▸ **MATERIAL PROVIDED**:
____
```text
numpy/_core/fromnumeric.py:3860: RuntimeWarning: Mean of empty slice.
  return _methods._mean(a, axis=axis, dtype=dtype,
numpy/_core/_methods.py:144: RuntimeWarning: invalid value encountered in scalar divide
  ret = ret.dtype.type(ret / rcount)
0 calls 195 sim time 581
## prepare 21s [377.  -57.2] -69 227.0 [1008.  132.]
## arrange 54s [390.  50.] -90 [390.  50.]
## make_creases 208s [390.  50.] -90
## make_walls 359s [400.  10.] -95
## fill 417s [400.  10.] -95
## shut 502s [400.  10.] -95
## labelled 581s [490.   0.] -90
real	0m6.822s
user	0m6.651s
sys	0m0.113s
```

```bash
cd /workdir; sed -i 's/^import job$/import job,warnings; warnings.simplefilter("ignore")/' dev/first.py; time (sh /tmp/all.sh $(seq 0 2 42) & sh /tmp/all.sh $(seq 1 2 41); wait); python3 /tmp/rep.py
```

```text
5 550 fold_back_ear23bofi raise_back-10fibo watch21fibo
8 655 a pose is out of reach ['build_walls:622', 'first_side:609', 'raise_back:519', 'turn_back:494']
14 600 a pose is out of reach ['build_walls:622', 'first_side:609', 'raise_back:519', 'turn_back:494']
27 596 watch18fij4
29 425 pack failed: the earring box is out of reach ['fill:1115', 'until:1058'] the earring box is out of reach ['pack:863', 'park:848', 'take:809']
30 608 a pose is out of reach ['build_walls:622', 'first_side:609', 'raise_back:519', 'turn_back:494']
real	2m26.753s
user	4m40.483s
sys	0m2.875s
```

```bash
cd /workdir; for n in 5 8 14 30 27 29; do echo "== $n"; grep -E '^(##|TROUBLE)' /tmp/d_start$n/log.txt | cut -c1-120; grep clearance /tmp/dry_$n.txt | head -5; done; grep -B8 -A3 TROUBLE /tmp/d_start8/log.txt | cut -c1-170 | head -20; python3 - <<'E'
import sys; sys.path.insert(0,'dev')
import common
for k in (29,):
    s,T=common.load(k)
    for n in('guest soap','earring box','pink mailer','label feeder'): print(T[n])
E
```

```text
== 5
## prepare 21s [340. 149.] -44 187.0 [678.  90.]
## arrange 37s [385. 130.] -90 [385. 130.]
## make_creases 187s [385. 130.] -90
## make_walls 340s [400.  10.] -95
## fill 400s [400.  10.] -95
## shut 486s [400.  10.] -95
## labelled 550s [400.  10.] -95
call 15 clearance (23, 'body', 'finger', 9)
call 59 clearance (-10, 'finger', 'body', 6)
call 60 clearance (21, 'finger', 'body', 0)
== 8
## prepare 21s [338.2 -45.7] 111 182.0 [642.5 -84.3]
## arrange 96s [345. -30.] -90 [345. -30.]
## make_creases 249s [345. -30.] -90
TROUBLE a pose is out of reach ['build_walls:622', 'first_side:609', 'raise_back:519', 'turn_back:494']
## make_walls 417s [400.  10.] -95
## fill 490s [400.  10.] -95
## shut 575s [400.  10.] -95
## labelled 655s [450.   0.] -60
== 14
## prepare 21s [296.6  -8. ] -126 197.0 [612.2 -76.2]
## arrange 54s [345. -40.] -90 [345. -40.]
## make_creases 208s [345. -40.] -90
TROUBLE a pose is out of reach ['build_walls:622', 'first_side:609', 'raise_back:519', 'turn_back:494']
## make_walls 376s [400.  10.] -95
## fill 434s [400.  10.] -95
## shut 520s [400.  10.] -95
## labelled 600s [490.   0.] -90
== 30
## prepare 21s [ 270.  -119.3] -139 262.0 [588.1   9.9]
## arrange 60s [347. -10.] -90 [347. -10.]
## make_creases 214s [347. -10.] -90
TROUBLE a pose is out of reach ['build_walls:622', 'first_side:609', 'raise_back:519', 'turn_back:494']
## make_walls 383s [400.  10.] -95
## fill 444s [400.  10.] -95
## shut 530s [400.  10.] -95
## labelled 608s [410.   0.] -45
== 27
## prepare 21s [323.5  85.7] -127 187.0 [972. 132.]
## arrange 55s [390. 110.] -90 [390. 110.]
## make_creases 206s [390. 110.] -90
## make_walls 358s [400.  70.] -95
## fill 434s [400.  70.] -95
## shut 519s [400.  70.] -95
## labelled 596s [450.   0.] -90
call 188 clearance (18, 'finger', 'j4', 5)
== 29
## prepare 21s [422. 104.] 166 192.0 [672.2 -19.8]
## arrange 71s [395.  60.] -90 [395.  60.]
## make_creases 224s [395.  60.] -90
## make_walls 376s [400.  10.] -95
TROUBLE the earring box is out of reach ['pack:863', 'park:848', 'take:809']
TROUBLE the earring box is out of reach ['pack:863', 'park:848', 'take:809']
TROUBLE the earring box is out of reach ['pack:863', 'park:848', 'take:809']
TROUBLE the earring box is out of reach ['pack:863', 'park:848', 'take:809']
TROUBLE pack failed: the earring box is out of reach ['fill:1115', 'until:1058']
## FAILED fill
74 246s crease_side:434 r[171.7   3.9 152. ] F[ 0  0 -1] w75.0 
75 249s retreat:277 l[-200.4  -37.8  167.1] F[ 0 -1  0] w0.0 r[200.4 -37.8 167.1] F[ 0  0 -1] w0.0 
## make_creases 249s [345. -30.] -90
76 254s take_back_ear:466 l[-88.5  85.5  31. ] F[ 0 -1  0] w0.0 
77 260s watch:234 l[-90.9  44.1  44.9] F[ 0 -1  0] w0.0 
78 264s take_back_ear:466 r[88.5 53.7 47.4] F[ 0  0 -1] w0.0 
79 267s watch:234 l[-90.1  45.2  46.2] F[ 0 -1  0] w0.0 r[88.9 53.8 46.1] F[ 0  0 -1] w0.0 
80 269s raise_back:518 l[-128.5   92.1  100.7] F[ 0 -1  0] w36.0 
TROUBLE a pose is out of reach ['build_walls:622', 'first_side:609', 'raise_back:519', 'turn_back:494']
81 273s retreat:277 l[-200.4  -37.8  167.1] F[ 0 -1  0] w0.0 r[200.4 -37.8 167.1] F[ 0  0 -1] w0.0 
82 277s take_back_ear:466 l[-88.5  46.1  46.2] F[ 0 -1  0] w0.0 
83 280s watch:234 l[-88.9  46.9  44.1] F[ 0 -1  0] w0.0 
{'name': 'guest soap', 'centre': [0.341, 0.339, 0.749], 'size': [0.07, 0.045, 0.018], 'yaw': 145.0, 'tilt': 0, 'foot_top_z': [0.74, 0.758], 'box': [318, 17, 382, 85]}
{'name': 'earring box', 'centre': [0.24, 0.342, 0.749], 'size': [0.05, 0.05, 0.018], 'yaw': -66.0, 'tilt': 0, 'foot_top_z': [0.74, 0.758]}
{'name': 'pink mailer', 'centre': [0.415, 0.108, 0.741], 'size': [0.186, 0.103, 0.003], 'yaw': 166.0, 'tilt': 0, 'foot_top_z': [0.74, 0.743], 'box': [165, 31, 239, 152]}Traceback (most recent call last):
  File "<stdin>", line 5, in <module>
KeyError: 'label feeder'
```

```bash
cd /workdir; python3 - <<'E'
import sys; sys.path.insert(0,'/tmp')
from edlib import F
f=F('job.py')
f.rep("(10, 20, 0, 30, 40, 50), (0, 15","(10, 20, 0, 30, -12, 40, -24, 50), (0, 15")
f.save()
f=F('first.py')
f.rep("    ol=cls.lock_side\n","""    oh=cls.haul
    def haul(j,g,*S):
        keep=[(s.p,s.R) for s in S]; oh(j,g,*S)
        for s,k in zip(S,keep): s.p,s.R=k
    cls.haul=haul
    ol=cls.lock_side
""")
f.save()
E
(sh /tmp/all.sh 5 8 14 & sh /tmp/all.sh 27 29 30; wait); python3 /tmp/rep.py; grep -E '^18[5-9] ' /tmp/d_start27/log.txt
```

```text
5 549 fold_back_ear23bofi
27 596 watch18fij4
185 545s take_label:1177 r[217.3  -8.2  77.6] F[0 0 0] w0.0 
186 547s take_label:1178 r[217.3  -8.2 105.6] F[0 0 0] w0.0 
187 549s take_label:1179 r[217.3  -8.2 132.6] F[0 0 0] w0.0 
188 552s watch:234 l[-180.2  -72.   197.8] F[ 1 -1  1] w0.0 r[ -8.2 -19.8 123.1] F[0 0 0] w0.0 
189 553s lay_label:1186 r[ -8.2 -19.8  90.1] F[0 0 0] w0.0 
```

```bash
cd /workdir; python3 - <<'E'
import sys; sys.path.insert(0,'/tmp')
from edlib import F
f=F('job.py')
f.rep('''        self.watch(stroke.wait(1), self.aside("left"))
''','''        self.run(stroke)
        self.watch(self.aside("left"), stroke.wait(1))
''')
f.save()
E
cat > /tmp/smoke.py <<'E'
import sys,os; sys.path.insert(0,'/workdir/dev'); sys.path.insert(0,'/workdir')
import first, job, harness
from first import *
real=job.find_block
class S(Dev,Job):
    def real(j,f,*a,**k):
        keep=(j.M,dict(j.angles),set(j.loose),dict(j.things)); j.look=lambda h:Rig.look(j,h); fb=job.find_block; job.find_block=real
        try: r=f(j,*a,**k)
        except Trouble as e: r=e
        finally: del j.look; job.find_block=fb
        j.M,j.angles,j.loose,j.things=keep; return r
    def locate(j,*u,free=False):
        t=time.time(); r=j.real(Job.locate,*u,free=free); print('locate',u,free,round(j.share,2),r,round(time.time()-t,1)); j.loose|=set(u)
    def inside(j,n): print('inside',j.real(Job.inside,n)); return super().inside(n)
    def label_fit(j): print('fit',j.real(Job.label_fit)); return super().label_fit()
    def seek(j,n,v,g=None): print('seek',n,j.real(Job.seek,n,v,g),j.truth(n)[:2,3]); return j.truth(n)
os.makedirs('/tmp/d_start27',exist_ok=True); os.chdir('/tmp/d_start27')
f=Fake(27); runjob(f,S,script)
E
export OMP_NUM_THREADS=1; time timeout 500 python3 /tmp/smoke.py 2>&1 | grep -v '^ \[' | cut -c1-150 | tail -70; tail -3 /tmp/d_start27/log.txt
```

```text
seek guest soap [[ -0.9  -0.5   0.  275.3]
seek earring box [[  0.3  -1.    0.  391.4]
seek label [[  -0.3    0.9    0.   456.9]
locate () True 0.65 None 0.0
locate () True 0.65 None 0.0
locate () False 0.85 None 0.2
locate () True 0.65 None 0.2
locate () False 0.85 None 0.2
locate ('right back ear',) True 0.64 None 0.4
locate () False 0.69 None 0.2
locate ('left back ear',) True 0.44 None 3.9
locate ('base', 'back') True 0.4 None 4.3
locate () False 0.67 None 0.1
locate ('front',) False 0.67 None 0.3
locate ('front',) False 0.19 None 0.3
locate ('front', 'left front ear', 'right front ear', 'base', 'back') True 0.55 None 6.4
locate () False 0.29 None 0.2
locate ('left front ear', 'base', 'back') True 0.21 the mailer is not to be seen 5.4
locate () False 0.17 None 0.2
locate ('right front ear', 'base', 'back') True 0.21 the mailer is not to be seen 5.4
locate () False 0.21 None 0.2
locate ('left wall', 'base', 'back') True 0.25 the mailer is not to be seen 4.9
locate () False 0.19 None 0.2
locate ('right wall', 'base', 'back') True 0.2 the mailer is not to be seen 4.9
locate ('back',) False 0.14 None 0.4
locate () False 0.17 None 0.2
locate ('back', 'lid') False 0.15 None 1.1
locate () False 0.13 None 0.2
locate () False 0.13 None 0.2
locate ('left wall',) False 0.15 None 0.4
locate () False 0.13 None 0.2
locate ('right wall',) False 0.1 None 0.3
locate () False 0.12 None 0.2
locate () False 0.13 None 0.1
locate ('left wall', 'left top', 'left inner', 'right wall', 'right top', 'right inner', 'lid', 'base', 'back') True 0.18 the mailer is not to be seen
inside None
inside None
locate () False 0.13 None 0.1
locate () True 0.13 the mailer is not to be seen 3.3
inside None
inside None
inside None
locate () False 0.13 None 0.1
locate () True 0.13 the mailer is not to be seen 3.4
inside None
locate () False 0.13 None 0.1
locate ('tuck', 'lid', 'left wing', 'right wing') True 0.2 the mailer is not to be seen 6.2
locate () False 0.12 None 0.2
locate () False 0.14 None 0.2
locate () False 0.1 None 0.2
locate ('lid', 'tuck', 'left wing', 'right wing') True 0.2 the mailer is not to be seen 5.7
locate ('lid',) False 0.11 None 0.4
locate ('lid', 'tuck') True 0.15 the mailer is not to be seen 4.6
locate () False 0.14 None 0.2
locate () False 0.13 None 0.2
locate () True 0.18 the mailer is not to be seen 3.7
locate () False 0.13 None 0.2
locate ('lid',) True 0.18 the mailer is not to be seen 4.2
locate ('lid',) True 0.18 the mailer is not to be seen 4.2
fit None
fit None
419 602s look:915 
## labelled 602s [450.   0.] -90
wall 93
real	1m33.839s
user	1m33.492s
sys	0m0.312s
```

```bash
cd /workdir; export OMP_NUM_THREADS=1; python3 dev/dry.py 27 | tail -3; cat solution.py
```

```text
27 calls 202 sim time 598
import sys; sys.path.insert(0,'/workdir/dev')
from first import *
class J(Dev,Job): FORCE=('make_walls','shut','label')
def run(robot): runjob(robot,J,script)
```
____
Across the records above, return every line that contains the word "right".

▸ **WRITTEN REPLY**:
locate ('right back ear',) True 0.64 None 0.4
locate ('front', 'left front ear', 'right front ear', 'base', 'back') True 0.55 None 6.4
locate ('right front ear', 'base', 'back') True 0.21 the mailer is not to be seen 5.4
locate ('right wall', 'base', 'back') True 0.2 the mailer is not to be seen 4.9
locate ('right wall',) False 0.1 None 0.3
locate ('left wall', 'left top', 'left inner', 'right wall', 'right top', 'right inner', 'lid', 'base', 'back') True 0.18 the mailer is not to be seen
locate ('tuck', 'lid', 'left wing', 'right wing') True 0.2 the mailer is not to be seen 6.2
locate ('lid', 'tuck', 'left wing', 'right wing') True 0.2 the mailer is not to be seen 5.7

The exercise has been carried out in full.